ファンタジー映画として製作されてきた平成モスラ・シリーズだが、この第3作はモスラVSキングギドラの怪獣対決を呼び物としており、1作目では禁則としていた都市破壊シーンがふんだんに登場。シリーズの軌道修正が打ち出された作品となった。鈴木健二の特技演出は、デジタル合成をも積極的に採用し、されど「モスラ2」のクライマックスのように全編をCGに依存することなく、適材適所の演出効果を上げている。また三部作を通しての語り部である、エリアス3姉妹のストーリーの根幹部分におけるポジションがはっきりと描かれた。前2作ではロラ、モルと敵対しコメディ・リリーフ的な役割であったベルベラが実は重要な鍵を握っているあたりの展開は、羽野晶紀の好演と共にポジティヴな印象を残す。

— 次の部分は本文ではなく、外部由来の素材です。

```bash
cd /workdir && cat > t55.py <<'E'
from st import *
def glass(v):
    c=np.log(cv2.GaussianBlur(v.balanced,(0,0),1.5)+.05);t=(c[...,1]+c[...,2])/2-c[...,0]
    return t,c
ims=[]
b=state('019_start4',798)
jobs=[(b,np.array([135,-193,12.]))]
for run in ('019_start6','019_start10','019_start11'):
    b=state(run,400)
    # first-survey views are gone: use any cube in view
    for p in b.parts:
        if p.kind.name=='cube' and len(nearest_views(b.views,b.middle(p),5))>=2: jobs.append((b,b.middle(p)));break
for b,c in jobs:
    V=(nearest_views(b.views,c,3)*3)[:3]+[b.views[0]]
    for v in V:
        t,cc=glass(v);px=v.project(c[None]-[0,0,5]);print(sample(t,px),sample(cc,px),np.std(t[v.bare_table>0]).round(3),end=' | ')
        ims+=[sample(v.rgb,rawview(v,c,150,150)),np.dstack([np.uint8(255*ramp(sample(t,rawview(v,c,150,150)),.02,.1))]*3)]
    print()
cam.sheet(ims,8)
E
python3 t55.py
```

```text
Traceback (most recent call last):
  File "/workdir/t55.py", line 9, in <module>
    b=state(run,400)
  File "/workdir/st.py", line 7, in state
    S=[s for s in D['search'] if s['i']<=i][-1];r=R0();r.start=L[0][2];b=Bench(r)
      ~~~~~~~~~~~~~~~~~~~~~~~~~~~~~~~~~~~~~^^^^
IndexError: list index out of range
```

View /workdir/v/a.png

ふたつの平成ゴジラ・シリーズの間に製作・公開された「モスラ」3部作だが、ファンタジー映画としての位置づけは作品を重ねることに変更を迫られたが、米田興弘、三好邦夫、鈴木健二、末谷真澄といった面々にその手腕を発揮する場を与え、特撮映像における新しい世代の才能を世に出したという意味では、大きな貢献を果たしている。(斉藤守彦)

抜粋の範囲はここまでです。